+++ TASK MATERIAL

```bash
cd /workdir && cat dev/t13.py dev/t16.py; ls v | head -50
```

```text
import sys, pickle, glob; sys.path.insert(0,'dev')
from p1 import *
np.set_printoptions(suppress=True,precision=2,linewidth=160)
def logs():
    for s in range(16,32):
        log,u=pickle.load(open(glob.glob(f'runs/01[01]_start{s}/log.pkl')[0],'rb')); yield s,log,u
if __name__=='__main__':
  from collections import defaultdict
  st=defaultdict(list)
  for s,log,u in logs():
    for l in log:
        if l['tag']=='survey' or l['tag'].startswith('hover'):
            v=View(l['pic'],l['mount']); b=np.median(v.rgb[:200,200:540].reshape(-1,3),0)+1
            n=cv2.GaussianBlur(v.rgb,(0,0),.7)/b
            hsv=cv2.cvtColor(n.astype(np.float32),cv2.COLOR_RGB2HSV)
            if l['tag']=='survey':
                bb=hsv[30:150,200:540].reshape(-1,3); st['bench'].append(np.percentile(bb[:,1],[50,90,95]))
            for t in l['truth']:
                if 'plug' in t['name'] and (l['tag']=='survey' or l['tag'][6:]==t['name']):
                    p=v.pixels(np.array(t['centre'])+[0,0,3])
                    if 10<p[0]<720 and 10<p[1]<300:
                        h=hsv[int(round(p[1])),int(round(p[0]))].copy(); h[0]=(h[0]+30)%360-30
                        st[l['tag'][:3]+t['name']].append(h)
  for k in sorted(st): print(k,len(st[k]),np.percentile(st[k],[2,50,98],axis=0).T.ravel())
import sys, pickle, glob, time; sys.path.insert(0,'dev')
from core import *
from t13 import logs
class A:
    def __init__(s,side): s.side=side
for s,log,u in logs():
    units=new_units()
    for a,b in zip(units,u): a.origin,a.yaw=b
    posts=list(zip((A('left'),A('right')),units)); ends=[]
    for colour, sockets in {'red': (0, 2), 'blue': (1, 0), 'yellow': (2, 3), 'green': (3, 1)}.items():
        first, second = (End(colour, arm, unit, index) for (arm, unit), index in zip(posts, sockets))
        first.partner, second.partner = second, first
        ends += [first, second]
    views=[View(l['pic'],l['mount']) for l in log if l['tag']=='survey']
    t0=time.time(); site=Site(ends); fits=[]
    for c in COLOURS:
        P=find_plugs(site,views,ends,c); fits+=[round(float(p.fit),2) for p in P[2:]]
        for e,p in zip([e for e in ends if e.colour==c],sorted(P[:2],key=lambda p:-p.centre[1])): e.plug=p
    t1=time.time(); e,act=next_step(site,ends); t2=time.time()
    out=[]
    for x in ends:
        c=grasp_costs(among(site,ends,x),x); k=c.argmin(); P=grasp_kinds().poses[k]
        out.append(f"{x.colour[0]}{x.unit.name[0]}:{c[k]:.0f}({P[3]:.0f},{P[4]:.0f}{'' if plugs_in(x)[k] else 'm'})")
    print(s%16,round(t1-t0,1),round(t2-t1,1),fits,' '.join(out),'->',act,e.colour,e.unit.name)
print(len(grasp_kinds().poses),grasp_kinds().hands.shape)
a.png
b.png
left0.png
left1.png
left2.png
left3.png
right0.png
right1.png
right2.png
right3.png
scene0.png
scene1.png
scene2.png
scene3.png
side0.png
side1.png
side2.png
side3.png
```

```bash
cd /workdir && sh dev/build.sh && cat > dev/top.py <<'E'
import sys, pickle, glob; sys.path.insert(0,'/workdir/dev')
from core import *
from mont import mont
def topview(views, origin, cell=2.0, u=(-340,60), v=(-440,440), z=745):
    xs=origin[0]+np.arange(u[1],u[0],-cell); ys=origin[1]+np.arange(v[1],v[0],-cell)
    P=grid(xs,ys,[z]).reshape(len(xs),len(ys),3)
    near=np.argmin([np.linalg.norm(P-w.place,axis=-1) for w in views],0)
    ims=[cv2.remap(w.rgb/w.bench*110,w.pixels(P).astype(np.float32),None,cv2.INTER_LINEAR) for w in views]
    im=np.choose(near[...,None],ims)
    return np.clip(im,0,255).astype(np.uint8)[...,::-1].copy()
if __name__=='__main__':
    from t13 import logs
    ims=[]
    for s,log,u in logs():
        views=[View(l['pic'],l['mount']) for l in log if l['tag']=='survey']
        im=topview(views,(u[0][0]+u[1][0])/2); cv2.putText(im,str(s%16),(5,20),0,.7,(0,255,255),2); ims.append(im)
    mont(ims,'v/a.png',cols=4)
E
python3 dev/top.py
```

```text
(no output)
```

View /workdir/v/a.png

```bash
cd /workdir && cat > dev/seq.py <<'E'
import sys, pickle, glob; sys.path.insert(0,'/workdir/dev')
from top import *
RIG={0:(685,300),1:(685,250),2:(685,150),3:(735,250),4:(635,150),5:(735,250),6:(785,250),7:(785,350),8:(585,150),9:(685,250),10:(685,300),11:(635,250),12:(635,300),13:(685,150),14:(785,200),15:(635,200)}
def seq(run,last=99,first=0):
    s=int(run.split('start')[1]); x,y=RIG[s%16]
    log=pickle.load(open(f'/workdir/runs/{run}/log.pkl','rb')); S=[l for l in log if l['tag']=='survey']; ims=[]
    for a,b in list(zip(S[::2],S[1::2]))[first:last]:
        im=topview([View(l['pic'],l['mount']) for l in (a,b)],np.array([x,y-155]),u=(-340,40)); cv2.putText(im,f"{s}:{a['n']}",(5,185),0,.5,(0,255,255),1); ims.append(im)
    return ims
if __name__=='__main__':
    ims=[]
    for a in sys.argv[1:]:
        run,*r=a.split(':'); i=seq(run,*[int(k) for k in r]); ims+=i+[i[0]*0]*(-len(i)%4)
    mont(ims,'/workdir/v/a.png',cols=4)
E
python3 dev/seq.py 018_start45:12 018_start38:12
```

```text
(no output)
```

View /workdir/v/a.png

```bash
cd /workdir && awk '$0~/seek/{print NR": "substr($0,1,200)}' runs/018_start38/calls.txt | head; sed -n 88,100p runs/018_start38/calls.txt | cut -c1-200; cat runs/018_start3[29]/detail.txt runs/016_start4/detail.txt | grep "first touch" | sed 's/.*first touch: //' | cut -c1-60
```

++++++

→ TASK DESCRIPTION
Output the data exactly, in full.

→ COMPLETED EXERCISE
```bash
cd /workdir && cat dev/t13.py dev/t16.py; ls v | head -50
```

```text
import sys, pickle, glob; sys.path.insert(0,'dev')
from p1 import *
np.set_printoptions(suppress=True,precision=2,linewidth=160)
def logs():
    for s in range(16,32):
        log,u=pickle.load(open(glob.glob(f'runs/01[01]_start{s}/log.pkl')[0],'rb')); yield s,log,u
if __name__=='__main__':
  from collections import defaultdict
  st=defaultdict(list)
  for s,log,u in logs():
    for l in log:
        if l['tag']=='survey' or l['tag'].startswith('hover'):
            v=View(l['pic'],l['mount']); b=np.median(v.rgb[:200,200:540].reshape(-1,3),0)+1
            n=cv2.GaussianBlur(v.rgb,(0,0),.7)/b
            hsv=cv2.cvtColor(n.astype(np.float32),cv2.COLOR_RGB2HSV)
            if l['tag']=='survey':
                bb=hsv[30:150,200:540].reshape(-1,3); st['bench'].append(np.percentile(bb[:,1],[50,90,95]))
            for t in l['truth']:
                if 'plug' in t['name'] and (l['tag']=='survey' or l['tag'][6:]==t['name']):
                    p=v.pixels(np.array(t['centre'])+[0,0,3])
                    if 10<p[0]<720 and 10<p[1]<300:
                        h=hsv[int(round(p[1])),int(round(p[0]))].copy(); h[0]=(h[0]+30)%360-30
                        st[l['tag'][:3]+t['name']].append(h)
  for k in sorted(st): print(k,len(st[k]),np.percentile(st[k],[2,50,98],axis=0).T.ravel())
import sys, pickle, glob, time; sys.path.insert(0,'dev')
from core import *
from t13 import logs
class A:
    def __init__(s,side): s.side=side
for s,log,u in logs():
    units=new_units()
    for a,b in zip(units,u): a.origin,a.yaw=b
    posts=list(zip((A('left'),A('right')),units)); ends=[]
    for colour, sockets in {'red': (0, 2), 'blue': (1, 0), 'yellow': (2, 3), 'green': (3, 1)}.items():
        first, second = (End(colour, arm, unit, index) for (arm, unit), index in zip(posts, sockets))
        first.partner, second.partner = second, first
        ends += [first, second]
    views=[View(l['pic'],l['mount']) for l in log if l['tag']=='survey']
    t0=time.time(); site=Site(ends); fits=[]
    for c in COLOURS:
        P=find_plugs(site,views,ends,c); fits+=[round(float(p.fit),2) for p in P[2:]]
        for e,p in zip([e for e in ends if e.colour==c],sorted(P[:2],key=lambda p:-p.centre[1])): e.plug=p
    t1=time.time(); e,act=next_step(site,ends); t2=time.time()
    out=[]
    for x in ends:
        c=grasp_costs(among(site,ends,x),x); k=c.argmin(); P=grasp_kinds().poses[k]
        out.append(f"{x.colour[0]}{x.unit.name[0]}:{c[k]:.0f}({P[3]:.0f},{P[4]:.0f}{'' if plugs_in(x)[k] else 'm'})")
    print(s%16,round(t1-t0,1),round(t2-t1,1),fits,' '.join(out),'->',act,e.colour,e.unit.name)
print(len(grasp_kinds().poses),grasp_kinds().hands.shape)
a.png
b.png
left0.png
left1.png
left2.png
left3.png
right0.png
right1.png
right2.png
right3.png
scene0.png
scene1.png
scene2.png
scene3.png
side0.png
side1.png
side2.png
side3.png
```

```bash
cd /workdir && sh dev/build.sh && cat > dev/top.py <<'E'
import sys, pickle, glob; sys.path.insert(0,'/workdir/dev')
from core import *
from mont import mont
def topview(views, origin, cell=2.0, u=(-340,60), v=(-440,440), z=745):
    xs=origin[0]+np.arange(u[1],u[0],-cell); ys=origin[1]+np.arange(v[1],v[0],-cell)
    P=grid(xs,ys,[z]).reshape(len(xs),len(ys),3)
    near=np.argmin([np.linalg.norm(P-w.place,axis=-1) for w in views],0)
    ims=[cv2.remap(w.rgb/w.bench*110,w.pixels(P).astype(np.float32),None,cv2.INTER_LINEAR) for w in views]
    im=np.choose(near[...,None],ims)
    return np.clip(im,0,255).astype(np.uint8)[...,::-1].copy()
if __name__=='__main__':
    from t13 import logs
    ims=[]
    for s,log,u in logs():
        views=[View(l['pic'],l['mount']) for l in log if l['tag']=='survey']
        im=topview(views,(u[0][0]+u[1][0])/2); cv2.putText(im,str(s%16),(5,20),0,.7,(0,255,255),2); ims.append(im)
    mont(ims,'v/a.png',cols=4)
E
python3 dev/top.py
```

```text
(no output)
```

View /workdir/v/a.png

```bash
cd /workdir && cat > dev/seq.py <<'E'
import sys, pickle, glob; sys.path.insert(0,'/workdir/dev')
from top import *
RIG={0:(685,300),1:(685,250),2:(685,150),3:(735,250),4:(635,150),5:(735,250),6:(785,250),7:(785,350),8:(585,150),9:(685,250),10:(685,300),11:(635,250),12:(635,300),13:(685,150),14:(785,200),15:(635,200)}
def seq(run,last=99,first=0):
    s=int(run.split('start')[1]); x,y=RIG[s%16]
    log=pickle.load(open(f'/workdir/runs/{run}/log.pkl','rb')); S=[l for l in log if l['tag']=='survey']; ims=[]
    for a,b in list(zip(S[::2],S[1::2]))[first:last]:
        im=topview([View(l['pic'],l['mount']) for l in (a,b)],np.array([x,y-155]),u=(-340,40)); cv2.putText(im,f"{s}:{a['n']}",(5,185),0,.5,(0,255,255),1); ims.append(im)
    return ims
if __name__=='__main__':
    ims=[]
    for a in sys.argv[1:]:
        run,*r=a.split(':'); i=seq(run,*[int(k) for k in r]); ims+=i+[i[0]*0]*(-len(i)%4)
    mont(ims,'/workdir/v/a.png',cols=4)
E
python3 dev/seq.py 018_start45:12 018_start38:12
```

```text
(no output)
```

View /workdir/v/a.png

```bash
cd /workdir && awk '$0~/seek/{print NR": "substr($0,1,200)}' runs/018_start38/calls.txt | head; sed -n 88,100p runs/018_start38/calls.txt | cut -c1-200; cat runs/018_start3[29]/detail.txt runs/016_start4/detail.txt | grep "first touch" | sed 's/.*first touch: //' | cut -c1-60
```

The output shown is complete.